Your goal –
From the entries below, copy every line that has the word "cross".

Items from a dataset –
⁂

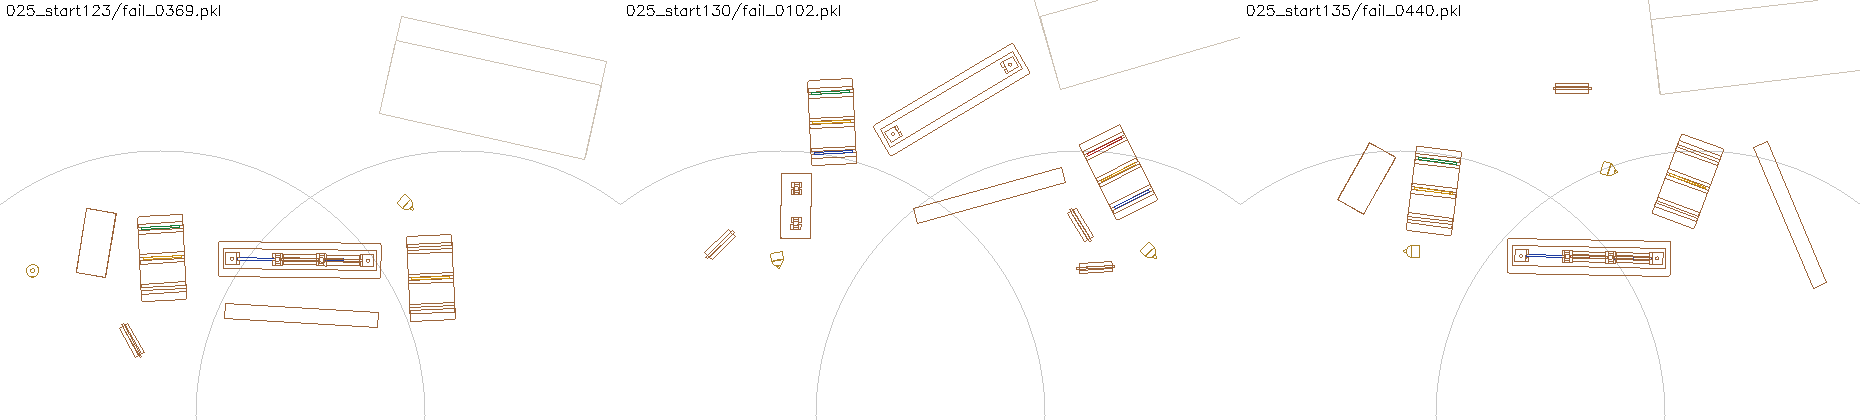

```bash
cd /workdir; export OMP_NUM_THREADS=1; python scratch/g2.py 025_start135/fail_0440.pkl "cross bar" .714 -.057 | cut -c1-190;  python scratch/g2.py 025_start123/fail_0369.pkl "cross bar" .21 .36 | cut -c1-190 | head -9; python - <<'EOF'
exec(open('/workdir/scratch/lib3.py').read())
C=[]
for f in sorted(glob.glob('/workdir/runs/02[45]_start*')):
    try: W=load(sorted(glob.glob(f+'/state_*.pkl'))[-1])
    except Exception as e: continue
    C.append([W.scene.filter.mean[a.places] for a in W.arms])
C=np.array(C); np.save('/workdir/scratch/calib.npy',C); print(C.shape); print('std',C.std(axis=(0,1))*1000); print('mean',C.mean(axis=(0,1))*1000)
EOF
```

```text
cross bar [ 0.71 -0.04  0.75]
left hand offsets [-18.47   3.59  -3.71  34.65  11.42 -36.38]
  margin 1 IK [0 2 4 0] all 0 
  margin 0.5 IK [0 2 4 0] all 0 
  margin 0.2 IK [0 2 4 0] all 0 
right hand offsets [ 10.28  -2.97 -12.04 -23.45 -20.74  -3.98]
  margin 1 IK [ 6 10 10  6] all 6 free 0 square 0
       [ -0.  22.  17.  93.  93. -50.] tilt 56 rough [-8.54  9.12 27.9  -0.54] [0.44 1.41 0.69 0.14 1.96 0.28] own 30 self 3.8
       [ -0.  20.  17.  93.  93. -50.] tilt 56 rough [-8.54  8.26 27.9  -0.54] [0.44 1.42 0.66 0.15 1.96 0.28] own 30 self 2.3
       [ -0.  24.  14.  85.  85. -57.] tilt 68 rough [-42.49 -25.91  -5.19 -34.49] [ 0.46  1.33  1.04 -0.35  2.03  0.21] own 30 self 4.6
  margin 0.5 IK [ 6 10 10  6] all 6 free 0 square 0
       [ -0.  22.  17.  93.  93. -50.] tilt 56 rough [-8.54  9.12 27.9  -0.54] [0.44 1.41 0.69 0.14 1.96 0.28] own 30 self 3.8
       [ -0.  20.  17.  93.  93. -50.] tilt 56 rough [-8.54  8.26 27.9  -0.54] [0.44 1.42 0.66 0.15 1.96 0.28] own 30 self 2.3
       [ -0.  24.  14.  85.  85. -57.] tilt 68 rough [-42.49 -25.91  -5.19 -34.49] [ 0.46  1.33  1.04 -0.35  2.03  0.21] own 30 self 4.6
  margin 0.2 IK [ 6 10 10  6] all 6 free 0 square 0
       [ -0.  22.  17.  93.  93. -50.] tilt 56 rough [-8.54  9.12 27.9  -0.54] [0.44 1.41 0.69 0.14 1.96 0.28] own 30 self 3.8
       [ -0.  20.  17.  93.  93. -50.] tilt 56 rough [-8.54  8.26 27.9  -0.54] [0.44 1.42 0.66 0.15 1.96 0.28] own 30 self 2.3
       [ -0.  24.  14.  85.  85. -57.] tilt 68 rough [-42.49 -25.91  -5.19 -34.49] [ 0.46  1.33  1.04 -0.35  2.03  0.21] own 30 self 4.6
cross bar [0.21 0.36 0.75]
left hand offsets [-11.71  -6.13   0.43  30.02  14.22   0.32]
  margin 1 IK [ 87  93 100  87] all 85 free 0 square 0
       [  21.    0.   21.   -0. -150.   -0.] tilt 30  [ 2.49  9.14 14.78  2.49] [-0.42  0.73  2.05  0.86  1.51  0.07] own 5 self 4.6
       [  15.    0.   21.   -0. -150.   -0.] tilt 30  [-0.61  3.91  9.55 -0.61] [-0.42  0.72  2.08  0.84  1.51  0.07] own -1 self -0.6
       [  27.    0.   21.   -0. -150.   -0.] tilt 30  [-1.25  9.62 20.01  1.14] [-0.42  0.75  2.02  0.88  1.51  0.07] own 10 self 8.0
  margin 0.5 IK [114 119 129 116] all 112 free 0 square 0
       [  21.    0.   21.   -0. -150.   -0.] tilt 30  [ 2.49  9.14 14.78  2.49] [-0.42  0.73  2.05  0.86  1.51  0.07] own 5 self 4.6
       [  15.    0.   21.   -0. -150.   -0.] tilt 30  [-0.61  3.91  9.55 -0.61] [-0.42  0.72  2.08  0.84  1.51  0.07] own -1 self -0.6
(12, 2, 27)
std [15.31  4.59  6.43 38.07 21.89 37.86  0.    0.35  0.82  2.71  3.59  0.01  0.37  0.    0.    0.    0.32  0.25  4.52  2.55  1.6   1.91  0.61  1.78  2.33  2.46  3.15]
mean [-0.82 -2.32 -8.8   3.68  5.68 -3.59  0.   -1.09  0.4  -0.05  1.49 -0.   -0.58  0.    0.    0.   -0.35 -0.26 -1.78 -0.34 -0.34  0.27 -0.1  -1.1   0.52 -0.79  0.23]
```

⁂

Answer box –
cd /workdir; export OMP_NUM_THREADS=1; python scratch/g2.py 025_start135/fail_0440.pkl "cross bar" .714 -.057 | cut -c1-190;  python scratch/g2.py 025_start123/fail_0369.pkl "cross bar" .21 .36 | cut -c1-190 | head -9; python - <<'EOF'
cross bar [ 0.71 -0.04  0.75]
cross bar [0.21 0.36 0.75]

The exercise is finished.